Marc Machin attend “l’éclatante reconnaissance de son innocence”

Par Le nouvel Obs, Publié le 17

Le procès en révision de Marc Machin s’est ouvert lundi devant la cour d’assises de Paris. Il a fait sept ans de prison pour un meurtre commis par un autre.

Il se lève, lance à la salle un regard plein de défiance, et se poste à la barre, bras croisés, posture assurée. “Je suis le deuxième d’une fratrie de trois enfants.”

Pantalon noir, pull bleu sur une chemise de la même couleur, Marc Machin, 30 ans, les cheveux ras, doit une nouvelle fois se raconter, lundi 17 décembre en début d’après-midi, au premier jour de son procès en révision aux assises de Paris. Sur son enfance d’abord, qu’il dit lui-même “douloureuse”. Le divorce de ses parents qu’il a “très mal vécu”, le décès de sa mère en 1991, puis son placement dans une famille d’accueil, à 6-7 ans, où il “a subi ce qu’il a subi”, des abus sexuels de la part d’un adolescent placé dans la même famille.

Il ne trouve un “climat familial et serein” qu’avec ses grands-parents. “Je travaillais à l’école, je faisais du sport, des activités”. Mais sa grand-mère, malade, meurt en 1994, quand il a 12 ans. L’évoquer lui est difficile. Il laisse couler quelques larmes: “tout s’est effondré.” Quand Marc Machin a 13-14 ans, il retourne vivre avec son père, à Paris. C’est à ce moment-là, confie-t-il à la cour, que “ça a dégénéré.”

“J’étais trop écorché, révolté envers la société”

“J’ai séché les cours, commis des petits vols à l’étalage, fumé mon premier joint, la spirale infernale.” Il arrête l’école en 5e. “J’étais trop écorché, révolté envers la société.” A cet instant, Josette, une visiteuse de prison avec laquelle il s’est lié d’amitié, présente à l’audience, quitte la salle, trop émue. Il résume ainsi sa difficile relation avec son père dont il porte le nom : “Je sais qu’il m’aime, je l’aime aussi, mais il n’a jamais su trouver la bonne solution”.

Le jeune homme évoque ensuite pêle-mêle sa personnalité “assez caractérielle et impulsive”, sa passion pour les animaux et la variété française, et ses aspirations actuelles “à une vie meilleure et positive”, même s’il sait que “ça va prendre du temps.” “Je veux faire le bien autour de moi, je sais que j’en suis capable” livrera-t-il un peu plus tard à la barre. Mais il a besoin, pour cela, “de la reconnaissance éclatante de son innocence”. Marc Machin attendait ce procès “avec impatience” et “depuis longtemps.”

“Depuis les rebondissements de l’affaire et la vérité qui a éclaté sur l’erreur judiciaire, ça fait quatre ans. C’est long, pesant, après c’est la procédure de la justice donc il faut respecter cela” confiait-il en fin de matinée à la presse.
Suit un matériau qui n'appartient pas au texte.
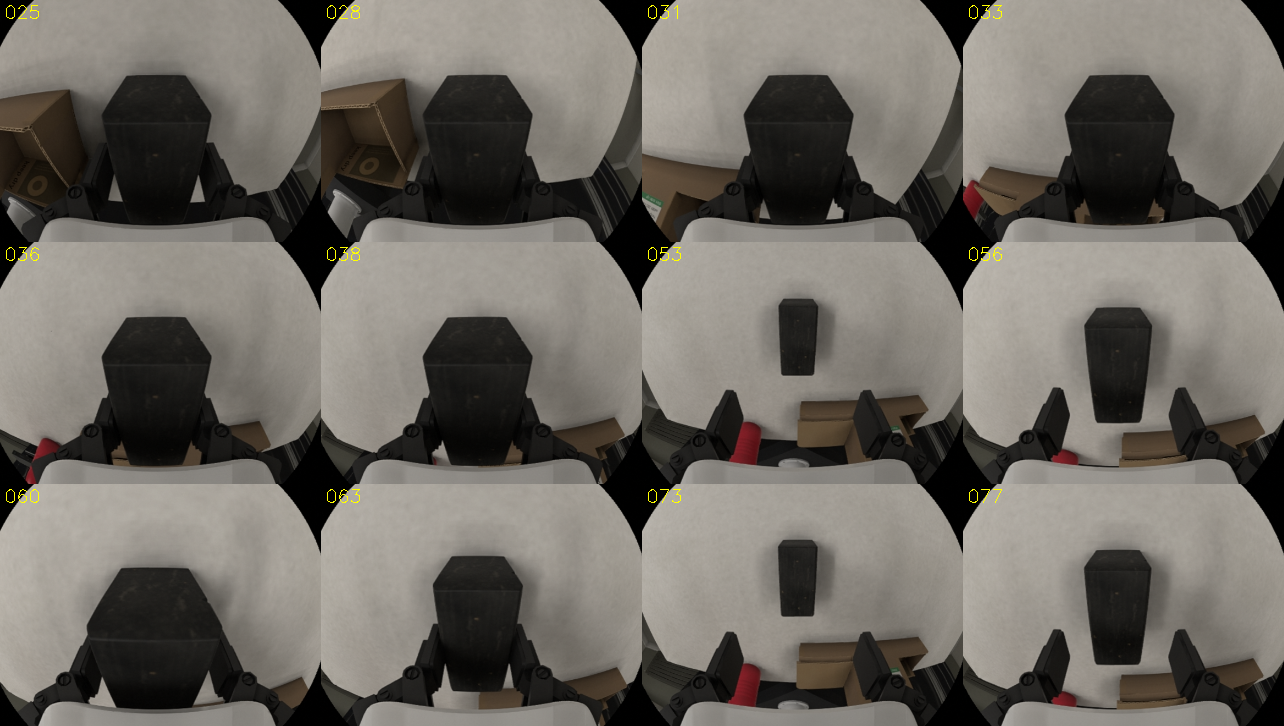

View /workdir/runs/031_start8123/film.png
Marc Machin, dont la condamnation pour le meurtre du Pont de Neuilly a été annulée, – un autre homme, David Sagno, ayant été condamné pour ces faits -, devrait devenir la huitième personne, en France, depuis la Seconde guerre mondiale, à être acquittée d’un crime après un procès en révision. Interrogé par la cour dans la matinée, celui qui est sans emploi “pour le moment” hésite d’abord à dire où il vit, “pour les médias”. Puis confie aller d’hôtel en hôtel, aidé par une association.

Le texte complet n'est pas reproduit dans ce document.